Медведь вдруг встал на ноги с каменного пирса и взглянул на итальянский трехпалубный корабль, заходивший с рейда в порт.
— Что тут скажешь? Выбора у нас не много, раз денег нет… Но для начала надо бы посмотреть как проводят время в порту и городе итальянские офицеры.
— Верно подметил Медведь, каждая проходящая минута — это неплохой шанс изменить все в лучшую сторону, — прервал свои мысли Грач и с уважением посмотрел на боксера. — Медведь, с завтрашнего дня начинаю заниматься боксом… Как возьмешься за мое обучение?
— Грач, да хоть с сегодняшнего вечера!
— Хм, я подумаю Медведь еще раз о пользе бокса, — смутился высокий и худой Грач. — Ты знаешь, я как‑то все больше по скалолазанию, парапланеризму…
Дружный смех вокруг, заставил его замолчать и еще раз взглянуть на Медведя.
— Пуля, так мы сегодня потопаем за итальянскими моряками, а потом снова соберемся. Вот только где?
— Вон у того маяка, там недалеко пустующий корабль, может там и переночуем.
— А шоколад, клубника? — улыбнулся Стаб.
— В другой раз, — развел руками Кик и подмигнул своему боевому товарищу.
2
Григорий Семенов пребывал вот уже третий день в Харьковской тюрьме контрразведки штаба армии генерала Кутепова. Иногда ему казалось, что про него забыли, или ту женщину, которая должна была его признать потеряли в сумятице войны. Его тяжелые мысли и беспокойство за проваленное задание, не давали ему покоя…

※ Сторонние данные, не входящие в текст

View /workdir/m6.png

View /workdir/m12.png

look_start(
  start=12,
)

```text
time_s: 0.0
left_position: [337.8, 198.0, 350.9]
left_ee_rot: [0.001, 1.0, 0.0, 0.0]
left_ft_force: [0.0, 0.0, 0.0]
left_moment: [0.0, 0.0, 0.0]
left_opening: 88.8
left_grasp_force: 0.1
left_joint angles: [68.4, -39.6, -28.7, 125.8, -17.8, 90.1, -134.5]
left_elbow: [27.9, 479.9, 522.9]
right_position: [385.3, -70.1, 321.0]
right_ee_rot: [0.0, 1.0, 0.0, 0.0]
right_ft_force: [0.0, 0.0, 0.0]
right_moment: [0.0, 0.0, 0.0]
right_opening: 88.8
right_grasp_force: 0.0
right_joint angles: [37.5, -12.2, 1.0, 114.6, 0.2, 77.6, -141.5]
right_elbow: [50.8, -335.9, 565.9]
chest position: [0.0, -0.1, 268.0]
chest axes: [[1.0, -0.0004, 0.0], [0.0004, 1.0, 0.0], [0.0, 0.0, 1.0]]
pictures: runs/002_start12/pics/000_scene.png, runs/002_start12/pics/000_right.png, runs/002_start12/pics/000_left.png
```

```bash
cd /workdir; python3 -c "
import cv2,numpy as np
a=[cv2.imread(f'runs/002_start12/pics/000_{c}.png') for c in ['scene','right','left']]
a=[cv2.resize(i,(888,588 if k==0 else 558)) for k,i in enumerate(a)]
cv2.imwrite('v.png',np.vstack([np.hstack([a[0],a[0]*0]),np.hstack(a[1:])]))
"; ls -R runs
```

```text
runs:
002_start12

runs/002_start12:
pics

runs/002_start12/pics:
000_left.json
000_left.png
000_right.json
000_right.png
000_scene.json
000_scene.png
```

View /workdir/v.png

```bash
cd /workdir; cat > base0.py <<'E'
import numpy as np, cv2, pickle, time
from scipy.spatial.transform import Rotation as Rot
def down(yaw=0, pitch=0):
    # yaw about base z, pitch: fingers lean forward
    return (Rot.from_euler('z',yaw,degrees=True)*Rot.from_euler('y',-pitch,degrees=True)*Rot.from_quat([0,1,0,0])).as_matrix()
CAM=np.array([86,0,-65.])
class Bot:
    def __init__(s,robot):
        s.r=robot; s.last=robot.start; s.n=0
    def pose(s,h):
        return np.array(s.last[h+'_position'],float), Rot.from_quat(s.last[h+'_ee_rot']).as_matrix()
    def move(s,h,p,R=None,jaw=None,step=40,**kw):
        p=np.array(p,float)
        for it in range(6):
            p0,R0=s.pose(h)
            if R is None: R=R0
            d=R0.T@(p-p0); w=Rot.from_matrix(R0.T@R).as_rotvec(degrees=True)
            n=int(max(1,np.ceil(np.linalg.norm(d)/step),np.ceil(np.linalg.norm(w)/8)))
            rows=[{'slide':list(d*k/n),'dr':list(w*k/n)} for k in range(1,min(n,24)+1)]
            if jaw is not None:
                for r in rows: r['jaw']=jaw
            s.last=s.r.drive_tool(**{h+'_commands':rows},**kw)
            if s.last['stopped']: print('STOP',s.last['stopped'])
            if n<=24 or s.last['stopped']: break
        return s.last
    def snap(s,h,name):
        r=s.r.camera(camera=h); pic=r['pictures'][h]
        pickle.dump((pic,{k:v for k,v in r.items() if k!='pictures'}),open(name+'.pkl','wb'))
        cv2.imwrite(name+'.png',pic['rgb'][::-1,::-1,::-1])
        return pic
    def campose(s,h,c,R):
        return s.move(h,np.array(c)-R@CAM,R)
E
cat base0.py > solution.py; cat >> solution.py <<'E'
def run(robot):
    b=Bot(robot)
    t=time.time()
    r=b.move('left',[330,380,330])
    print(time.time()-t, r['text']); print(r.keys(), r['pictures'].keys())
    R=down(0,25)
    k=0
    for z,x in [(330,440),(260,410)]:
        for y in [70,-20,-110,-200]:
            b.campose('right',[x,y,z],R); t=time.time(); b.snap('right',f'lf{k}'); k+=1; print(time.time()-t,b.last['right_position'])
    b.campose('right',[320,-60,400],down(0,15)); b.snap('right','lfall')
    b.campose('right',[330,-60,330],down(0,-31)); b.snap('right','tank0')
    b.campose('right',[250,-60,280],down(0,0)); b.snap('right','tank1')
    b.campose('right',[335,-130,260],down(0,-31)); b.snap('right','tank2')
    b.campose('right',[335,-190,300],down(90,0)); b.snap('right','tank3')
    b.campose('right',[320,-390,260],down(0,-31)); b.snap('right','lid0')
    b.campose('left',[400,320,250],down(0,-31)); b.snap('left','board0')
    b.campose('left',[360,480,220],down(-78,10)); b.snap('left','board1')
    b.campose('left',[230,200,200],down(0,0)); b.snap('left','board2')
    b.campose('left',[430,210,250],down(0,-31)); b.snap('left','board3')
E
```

Только вездесущие воробьи залетали к нему в узкое зарешеченное толстыми прутьями окошко, которое лишь на полметра было выше уровня земли. В голове всплывали разные способы по уничтожению или сгибанию решеток в тюремных камерах, которые он почерпнул из зарубежных фильмов Голливуда, но ни один из них не подходил для тюрьмы белой контрразведки. Вместо железных прутьев здесь были вставлены толстые каленые железные оси от телеги. Для того чтобы их согнуть или повредить потребовалась бы рота солдат. «Эх, Россия матушка, держит меня кованными цепями, хочет упаковать в землю сырую, чтобы я не прыгал по временам и эпохам, а лежал среди других покойничков…».
Григорий часть своего скудного тюремного провианта подбрасывал птичкам, которые беззаботно подлетали и, садясь на подоконник, склевывали крошки.
После полудни редкий луч света заглянул к нему в камеру. Григорий встал с деревянного настила и подошел к окну. Тут капитан увидел, как чьи‑то босоногие ноги мелькнули на улицы. Григорий свистнул и стал ждать продолжения этой истории, не на деясь на чудо.
— Вижу, кто скачет, а не вижу, кто плачет? — заглянула к нему рыжая голова с веснушчатым курносым носом.
— Привет, рыжик, не узнаешь? Вместе на станции Стишь с белыми воевали, — обрадовался знакомому лицу капитан Семенов.
— Дядя Григорий, ну здрасьте, а чего ж тут делаете у белых?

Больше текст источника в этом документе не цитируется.